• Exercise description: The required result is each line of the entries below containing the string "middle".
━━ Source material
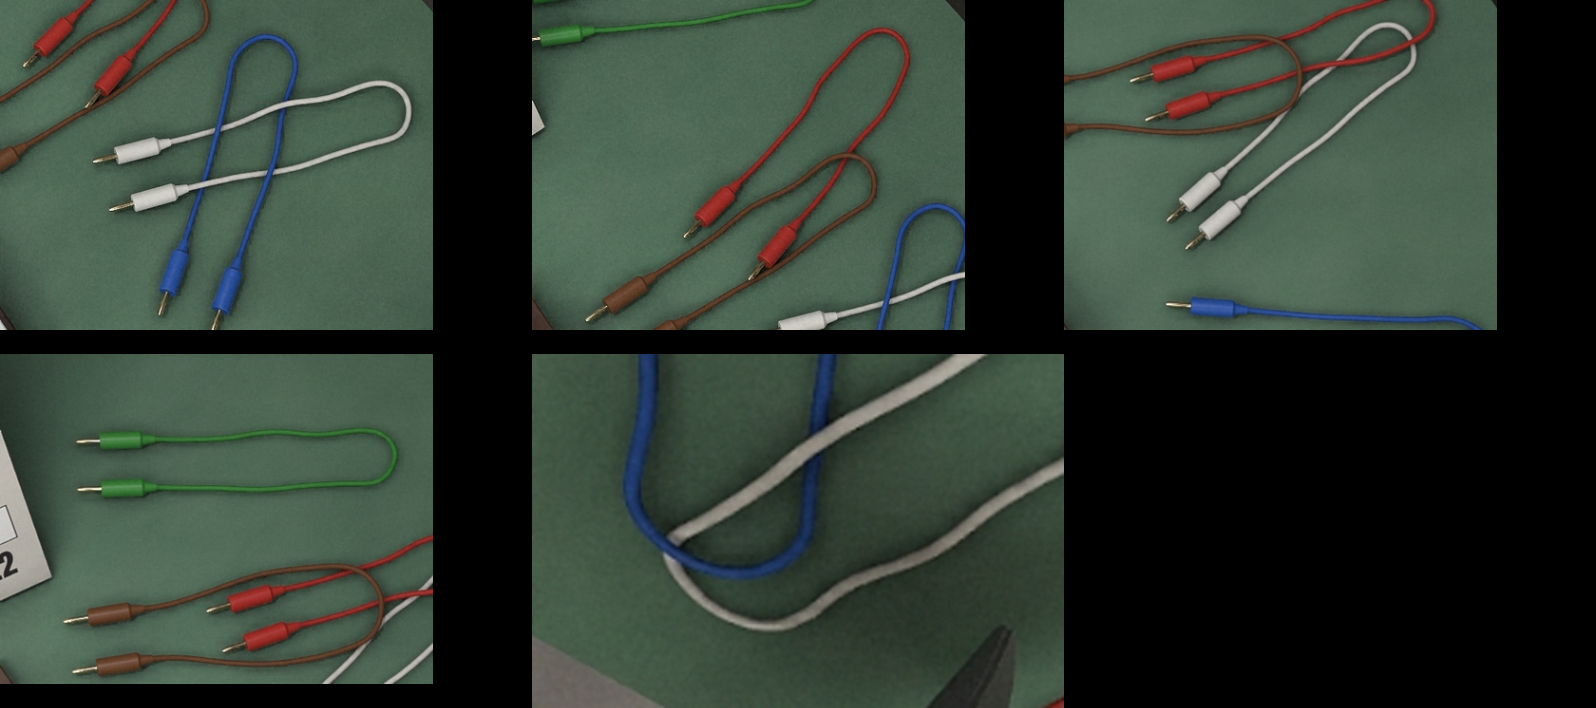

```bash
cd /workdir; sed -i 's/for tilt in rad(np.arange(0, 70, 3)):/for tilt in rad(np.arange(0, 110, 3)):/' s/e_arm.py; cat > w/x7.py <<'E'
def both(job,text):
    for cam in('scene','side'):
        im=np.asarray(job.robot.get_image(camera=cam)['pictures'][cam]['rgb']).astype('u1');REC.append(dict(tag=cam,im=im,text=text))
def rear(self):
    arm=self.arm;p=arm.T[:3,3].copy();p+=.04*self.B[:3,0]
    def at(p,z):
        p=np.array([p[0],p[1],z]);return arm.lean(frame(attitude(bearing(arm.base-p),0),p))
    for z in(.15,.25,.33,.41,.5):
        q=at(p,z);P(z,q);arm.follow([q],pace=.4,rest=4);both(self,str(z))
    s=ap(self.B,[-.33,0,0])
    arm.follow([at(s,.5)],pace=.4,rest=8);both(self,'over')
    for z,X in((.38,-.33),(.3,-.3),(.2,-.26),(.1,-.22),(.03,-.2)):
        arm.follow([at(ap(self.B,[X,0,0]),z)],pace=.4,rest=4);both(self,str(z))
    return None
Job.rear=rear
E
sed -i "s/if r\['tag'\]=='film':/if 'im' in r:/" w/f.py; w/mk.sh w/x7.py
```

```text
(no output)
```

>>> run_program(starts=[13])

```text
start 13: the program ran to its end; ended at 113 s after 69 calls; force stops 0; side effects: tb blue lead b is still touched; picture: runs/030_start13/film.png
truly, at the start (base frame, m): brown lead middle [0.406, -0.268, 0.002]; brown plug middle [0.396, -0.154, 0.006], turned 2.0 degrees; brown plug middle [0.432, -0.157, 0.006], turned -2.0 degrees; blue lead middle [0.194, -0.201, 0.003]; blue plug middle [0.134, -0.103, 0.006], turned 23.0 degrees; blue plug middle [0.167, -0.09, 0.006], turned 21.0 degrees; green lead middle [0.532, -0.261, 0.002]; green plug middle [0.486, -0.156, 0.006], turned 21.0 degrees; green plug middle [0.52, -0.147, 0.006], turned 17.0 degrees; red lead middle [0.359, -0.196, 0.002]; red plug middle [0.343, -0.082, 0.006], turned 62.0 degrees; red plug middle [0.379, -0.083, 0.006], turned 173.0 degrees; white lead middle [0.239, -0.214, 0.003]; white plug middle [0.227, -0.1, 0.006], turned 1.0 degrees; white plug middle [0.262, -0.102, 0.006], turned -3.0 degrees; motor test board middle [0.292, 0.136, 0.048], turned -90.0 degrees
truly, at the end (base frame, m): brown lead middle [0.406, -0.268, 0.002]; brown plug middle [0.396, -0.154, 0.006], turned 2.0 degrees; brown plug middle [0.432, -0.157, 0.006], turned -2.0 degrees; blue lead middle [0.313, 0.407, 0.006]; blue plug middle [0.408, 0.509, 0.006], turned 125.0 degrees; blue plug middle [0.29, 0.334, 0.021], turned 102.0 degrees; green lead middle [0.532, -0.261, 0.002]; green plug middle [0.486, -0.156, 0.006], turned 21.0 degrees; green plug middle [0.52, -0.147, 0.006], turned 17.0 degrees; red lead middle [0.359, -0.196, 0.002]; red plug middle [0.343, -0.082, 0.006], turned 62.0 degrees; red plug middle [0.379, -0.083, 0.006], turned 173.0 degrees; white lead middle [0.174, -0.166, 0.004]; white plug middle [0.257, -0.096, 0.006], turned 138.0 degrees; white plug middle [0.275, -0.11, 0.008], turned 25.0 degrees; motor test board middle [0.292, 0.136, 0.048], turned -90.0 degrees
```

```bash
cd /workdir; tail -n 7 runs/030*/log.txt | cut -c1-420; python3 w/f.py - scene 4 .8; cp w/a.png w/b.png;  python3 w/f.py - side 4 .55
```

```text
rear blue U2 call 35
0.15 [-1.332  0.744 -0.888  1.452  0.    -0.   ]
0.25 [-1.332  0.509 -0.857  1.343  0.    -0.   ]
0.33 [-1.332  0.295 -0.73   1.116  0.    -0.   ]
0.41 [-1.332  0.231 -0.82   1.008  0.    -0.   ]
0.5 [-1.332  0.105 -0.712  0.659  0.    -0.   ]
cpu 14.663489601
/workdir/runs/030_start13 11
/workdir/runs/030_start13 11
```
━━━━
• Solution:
truly, at the start (base frame, m): brown lead middle [0.406, -0.268, 0.002]; brown plug middle [0.396, -0.154, 0.006], turned 2.0 degrees; brown plug middle [0.432, -0.157, 0.006], turned -2.0 degrees; blue lead middle [0.194, -0.201, 0.003]; blue plug middle [0.134, -0.103, 0.006], turned 23.0 degrees; blue plug middle [0.167, -0.09, 0.006], turned 21.0 degrees; green lead middle [0.532, -0.261, 0.002]; green plug middle [0.486, -0.156, 0.006], turned 21.0 degrees; green plug middle [0.52, -0.147, 0.006], turned 17.0 degrees; red lead middle [0.359, -0.196, 0.002]; red plug middle [0.343, -0.082, 0.006], turned 62.0 degrees; red plug middle [0.379, -0.083, 0.006], turned 173.0 degrees; white lead middle [0.239, -0.214, 0.003]; white plug middle [0.227, -0.1, 0.006], turned 1.0 degrees; white plug middle [0.262, -0.102, 0.006], turned -3.0 degrees; motor test board middle [0.292, 0.136, 0.048], turned -90.0 degrees
truly, at the end (base frame, m): brown lead middle [0.406, -0.268, 0.002]; brown plug middle [0.396, -0.154, 0.006], turned 2.0 degrees; brown plug middle [0.432, -0.157, 0.006], turned -2.0 degrees; blue lead middle [0.313, 0.407, 0.006]; blue plug middle [0.408, 0.509, 0.006], turned 125.0 degrees; blue plug middle [0.29, 0.334, 0.021], turned 102.0 degrees; green lead middle [0.532, -0.261, 0.002]; green plug middle [0.486, -0.156, 0.006], turned 21.0 degrees; green plug middle [0.52, -0.147, 0.006], turned 17.0 degrees; red lead middle [0.359, -0.196, 0.002]; red plug middle [0.343, -0.082, 0.006], turned 62.0 degrees; red plug middle [0.379, -0.083, 0.006], turned 173.0 degrees; white lead middle [0.174, -0.166, 0.004]; white plug middle [0.257, -0.096, 0.006], turned 138.0 degrees; white plug middle [0.275, -0.11, 0.008], turned 25.0 degrees; motor test board middle [0.292, 0.136, 0.048], turned -90.0 degrees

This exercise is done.